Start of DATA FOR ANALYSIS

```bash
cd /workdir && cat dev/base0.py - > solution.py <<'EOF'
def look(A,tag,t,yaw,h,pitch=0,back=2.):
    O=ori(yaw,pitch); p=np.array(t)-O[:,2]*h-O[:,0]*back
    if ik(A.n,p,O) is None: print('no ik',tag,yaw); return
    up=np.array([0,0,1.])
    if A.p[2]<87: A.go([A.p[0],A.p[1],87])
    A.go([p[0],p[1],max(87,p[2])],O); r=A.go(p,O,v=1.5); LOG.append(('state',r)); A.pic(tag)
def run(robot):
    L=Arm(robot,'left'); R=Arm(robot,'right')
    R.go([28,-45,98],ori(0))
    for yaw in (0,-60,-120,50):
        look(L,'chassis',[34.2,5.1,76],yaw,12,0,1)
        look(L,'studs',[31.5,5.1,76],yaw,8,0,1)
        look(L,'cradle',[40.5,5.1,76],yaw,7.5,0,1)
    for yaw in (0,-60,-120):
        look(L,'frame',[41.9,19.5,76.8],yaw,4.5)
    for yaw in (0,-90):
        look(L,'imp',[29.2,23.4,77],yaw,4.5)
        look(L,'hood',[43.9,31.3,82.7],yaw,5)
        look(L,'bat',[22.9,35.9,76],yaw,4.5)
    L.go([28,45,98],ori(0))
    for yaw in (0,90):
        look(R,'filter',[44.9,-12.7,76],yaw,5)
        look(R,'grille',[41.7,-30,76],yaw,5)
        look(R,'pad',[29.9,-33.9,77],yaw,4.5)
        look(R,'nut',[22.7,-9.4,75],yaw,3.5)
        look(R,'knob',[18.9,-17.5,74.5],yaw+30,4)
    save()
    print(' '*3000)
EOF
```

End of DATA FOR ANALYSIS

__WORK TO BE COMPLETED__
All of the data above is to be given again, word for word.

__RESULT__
```bash
cd /workdir && cat dev/base0.py - > solution.py <<'EOF'
def look(A,tag,t,yaw,h,pitch=0,back=2.):
    O=ori(yaw,pitch); p=np.array(t)-O[:,2]*h-O[:,0]*back
    if ik(A.n,p,O) is None: print('no ik',tag,yaw); return
    up=np.array([0,0,1.])
    if A.p[2]<87: A.go([A.p[0],A.p[1],87])
    A.go([p[0],p[1],max(87,p[2])],O); r=A.go(p,O,v=1.5); LOG.append(('state',r)); A.pic(tag)
def run(robot):
    L=Arm(robot,'left'); R=Arm(robot,'right')
    R.go([28,-45,98],ori(0))
    for yaw in (0,-60,-120,50):
        look(L,'chassis',[34.2,5.1,76],yaw,12,0,1)
        look(L,'studs',[31.5,5.1,76],yaw,8,0,1)
        look(L,'cradle',[40.5,5.1,76],yaw,7.5,0,1)
    for yaw in (0,-60,-120):
        look(L,'frame',[41.9,19.5,76.8],yaw,4.5)
    for yaw in (0,-90):
        look(L,'imp',[29.2,23.4,77],yaw,4.5)
        look(L,'hood',[43.9,31.3,82.7],yaw,5)
        look(L,'bat',[22.9,35.9,76],yaw,4.5)
    L.go([28,45,98],ori(0))
    for yaw in (0,90):
        look(R,'filter',[44.9,-12.7,76],yaw,5)
        look(R,'grille',[41.7,-30,76],yaw,5)
        look(R,'pad',[29.9,-33.9,77],yaw,4.5)
        look(R,'nut',[22.7,-9.4,75],yaw,3.5)
        look(R,'knob',[18.9,-17.5,74.5],yaw+30,4)
    save()
    print(' '*3000)
EOF
```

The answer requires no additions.